13. Limitation of liability
To the maximum extent permitted by law, the aggregate liability of Design Excellent Group SL arising out of or in connection with these Terms is capped at the fees paid by the Customer to ClassWolf in the twelve months immediately preceding the event giving rise to the claim. For the Cub plan, where no fees are paid, the aggregate liability is capped at one hundred Euros (EUR 100).
Neither party is liable for indirect, incidental, special, consequential or punitive damages, nor for lost profits, lost revenues or loss of goodwill, even if advised of the possibility. These exclusions do not apply to fraud, gross negligence or any liability that cannot be limited under applicable law.
14. Indemnification
The Customer agrees to defend and indemnify Design Excellent Group SL from any third-party claim arising from (a) Content it uploads, (b) its breach of clause 5 (Acceptable Use) or of any applicable law, or (c) its handling of personal data of Users or Students as controller.
15. Force majeure
Neither party is liable for failures or delays caused by events beyond its reasonable control, including natural disasters, internet or power outages, acts of government, strikes, large-scale cyber-attacks or pandemics.
16. Notices
Notices to ClassWolf must be sent to info@classwolf.com or by post to the registered office.
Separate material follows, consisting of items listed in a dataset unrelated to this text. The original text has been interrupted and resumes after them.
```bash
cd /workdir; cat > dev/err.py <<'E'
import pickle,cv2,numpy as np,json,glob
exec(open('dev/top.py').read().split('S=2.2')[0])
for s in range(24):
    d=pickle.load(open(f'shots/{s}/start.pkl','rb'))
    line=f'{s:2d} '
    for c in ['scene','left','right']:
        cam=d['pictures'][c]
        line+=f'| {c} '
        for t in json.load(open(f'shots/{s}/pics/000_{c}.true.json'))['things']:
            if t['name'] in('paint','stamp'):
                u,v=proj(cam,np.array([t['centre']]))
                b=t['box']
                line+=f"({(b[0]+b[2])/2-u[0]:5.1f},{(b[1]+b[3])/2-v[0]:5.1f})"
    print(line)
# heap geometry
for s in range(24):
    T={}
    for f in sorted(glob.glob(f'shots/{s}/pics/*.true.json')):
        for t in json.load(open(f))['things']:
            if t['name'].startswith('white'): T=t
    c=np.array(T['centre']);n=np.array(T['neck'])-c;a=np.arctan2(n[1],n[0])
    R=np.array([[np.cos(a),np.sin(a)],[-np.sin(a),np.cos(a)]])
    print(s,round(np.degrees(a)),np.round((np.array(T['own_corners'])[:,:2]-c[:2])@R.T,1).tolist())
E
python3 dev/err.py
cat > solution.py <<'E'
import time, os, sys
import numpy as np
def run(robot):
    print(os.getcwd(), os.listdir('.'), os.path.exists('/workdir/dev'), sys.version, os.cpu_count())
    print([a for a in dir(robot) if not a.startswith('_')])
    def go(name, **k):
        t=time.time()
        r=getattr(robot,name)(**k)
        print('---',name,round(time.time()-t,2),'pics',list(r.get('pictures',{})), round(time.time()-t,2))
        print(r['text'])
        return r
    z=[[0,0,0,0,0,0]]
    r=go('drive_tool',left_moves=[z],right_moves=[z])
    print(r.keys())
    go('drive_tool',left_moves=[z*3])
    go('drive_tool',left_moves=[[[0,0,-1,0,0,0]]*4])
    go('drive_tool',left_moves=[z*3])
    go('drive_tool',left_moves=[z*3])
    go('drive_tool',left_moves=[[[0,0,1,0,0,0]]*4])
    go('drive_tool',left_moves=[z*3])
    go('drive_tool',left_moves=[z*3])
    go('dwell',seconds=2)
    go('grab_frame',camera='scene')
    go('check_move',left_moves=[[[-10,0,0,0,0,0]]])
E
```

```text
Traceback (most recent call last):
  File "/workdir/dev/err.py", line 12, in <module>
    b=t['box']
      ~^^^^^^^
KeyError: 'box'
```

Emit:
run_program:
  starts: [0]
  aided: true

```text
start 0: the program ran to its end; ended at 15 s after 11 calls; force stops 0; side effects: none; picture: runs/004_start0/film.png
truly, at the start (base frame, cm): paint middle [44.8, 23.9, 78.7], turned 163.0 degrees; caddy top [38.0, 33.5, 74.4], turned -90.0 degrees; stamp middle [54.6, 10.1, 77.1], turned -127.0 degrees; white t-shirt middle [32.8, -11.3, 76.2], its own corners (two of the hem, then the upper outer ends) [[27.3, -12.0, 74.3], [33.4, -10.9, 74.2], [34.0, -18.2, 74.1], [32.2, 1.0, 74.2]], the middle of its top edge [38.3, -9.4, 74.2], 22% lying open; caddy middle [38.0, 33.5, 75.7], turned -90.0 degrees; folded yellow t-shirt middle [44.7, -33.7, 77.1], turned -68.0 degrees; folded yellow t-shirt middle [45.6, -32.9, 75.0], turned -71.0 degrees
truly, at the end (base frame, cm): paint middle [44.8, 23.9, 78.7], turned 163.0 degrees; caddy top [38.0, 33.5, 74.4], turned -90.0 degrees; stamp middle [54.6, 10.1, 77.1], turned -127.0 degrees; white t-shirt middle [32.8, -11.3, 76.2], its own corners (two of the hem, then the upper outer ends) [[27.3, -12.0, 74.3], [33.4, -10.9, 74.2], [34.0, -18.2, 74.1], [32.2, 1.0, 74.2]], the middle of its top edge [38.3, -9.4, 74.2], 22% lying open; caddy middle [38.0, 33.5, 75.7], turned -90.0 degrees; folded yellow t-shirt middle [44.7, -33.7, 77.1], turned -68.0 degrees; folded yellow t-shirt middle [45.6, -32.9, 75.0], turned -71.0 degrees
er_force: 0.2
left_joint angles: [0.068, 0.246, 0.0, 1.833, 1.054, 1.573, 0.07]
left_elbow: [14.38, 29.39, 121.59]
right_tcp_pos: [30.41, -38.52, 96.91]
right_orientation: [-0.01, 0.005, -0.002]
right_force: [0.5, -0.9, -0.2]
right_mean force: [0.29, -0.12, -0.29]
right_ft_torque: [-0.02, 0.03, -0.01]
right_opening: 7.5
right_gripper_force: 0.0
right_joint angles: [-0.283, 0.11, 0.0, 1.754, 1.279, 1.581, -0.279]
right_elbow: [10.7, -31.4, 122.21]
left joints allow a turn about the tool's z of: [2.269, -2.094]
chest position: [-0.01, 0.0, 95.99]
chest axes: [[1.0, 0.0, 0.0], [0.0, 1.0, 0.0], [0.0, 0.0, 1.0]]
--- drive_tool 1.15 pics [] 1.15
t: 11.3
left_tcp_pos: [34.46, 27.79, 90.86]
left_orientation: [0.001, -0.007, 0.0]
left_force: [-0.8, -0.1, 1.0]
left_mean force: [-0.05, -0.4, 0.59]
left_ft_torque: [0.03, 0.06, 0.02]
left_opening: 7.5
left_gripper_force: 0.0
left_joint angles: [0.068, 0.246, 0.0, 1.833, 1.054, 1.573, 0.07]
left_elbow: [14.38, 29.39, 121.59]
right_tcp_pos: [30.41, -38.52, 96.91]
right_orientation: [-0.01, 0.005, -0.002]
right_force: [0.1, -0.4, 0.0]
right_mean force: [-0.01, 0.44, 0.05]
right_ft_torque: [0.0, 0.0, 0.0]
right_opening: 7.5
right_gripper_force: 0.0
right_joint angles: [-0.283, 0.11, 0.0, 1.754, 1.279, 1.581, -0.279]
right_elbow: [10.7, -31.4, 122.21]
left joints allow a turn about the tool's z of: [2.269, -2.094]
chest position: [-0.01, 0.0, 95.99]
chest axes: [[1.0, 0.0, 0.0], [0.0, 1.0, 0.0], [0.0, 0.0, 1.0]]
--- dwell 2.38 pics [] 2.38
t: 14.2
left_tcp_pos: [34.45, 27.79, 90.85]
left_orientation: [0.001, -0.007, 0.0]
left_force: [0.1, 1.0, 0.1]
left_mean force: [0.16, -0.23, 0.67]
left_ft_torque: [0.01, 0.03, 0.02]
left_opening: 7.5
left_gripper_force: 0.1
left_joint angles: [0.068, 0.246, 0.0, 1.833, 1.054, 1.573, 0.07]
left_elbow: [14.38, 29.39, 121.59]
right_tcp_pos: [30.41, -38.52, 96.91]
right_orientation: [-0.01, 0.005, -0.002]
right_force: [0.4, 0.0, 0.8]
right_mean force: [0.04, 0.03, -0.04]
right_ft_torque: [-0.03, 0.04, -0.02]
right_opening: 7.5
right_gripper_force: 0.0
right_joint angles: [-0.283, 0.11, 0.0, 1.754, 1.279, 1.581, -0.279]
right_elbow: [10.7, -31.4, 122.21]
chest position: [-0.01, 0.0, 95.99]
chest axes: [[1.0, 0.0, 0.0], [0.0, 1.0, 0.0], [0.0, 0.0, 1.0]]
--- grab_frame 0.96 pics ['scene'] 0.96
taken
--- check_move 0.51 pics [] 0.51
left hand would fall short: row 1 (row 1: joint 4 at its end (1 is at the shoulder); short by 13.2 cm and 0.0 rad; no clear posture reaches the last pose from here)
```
Notices to the Customer are sent to the email address registered for the workspace.
17. Changes to these Terms
We may update these Terms from time to time. Material changes will be announced by email to account administrators at least 30 days before they take effect; continued use of the Service after the effective date constitutes acceptance. If the Customer does not accept the changes it may terminate before the effective date and receive a pro-rata refund for any prepaid, unused term.
18. Governing law and jurisdiction
These Terms are governed by Spanish law. Any dispute that cannot be settled amicably will be submitted to the exclusive jurisdiction of the courts of Palma de Mallorca. Where the Customer qualifies as a consumer, mandatory consumer-protection rules of the country of habitual residence remain unaffected, and disputes may also be submitted to the courts of that country.
Consumers in the European Union may also use the European Commission’s online dispute resolution platform at ec.europa.eu/consumers/odr.
19. Severability and assignment
If any provision of these Terms is held unenforceable, the remaining provisions continue in full force. The Customer may not assign or transfer these Terms without our prior written consent; we may assign them to an affiliate or successor in connection with a merger, acquisition or sale of assets.
20. Entire agreement
These Terms, together with the documents they reference (Privacy Policy, Cookie Policy, Legal Notice and — where applicable — order forms), constitute the entire agreement between the parties regarding the Service and supersede any prior agreement on the same subject.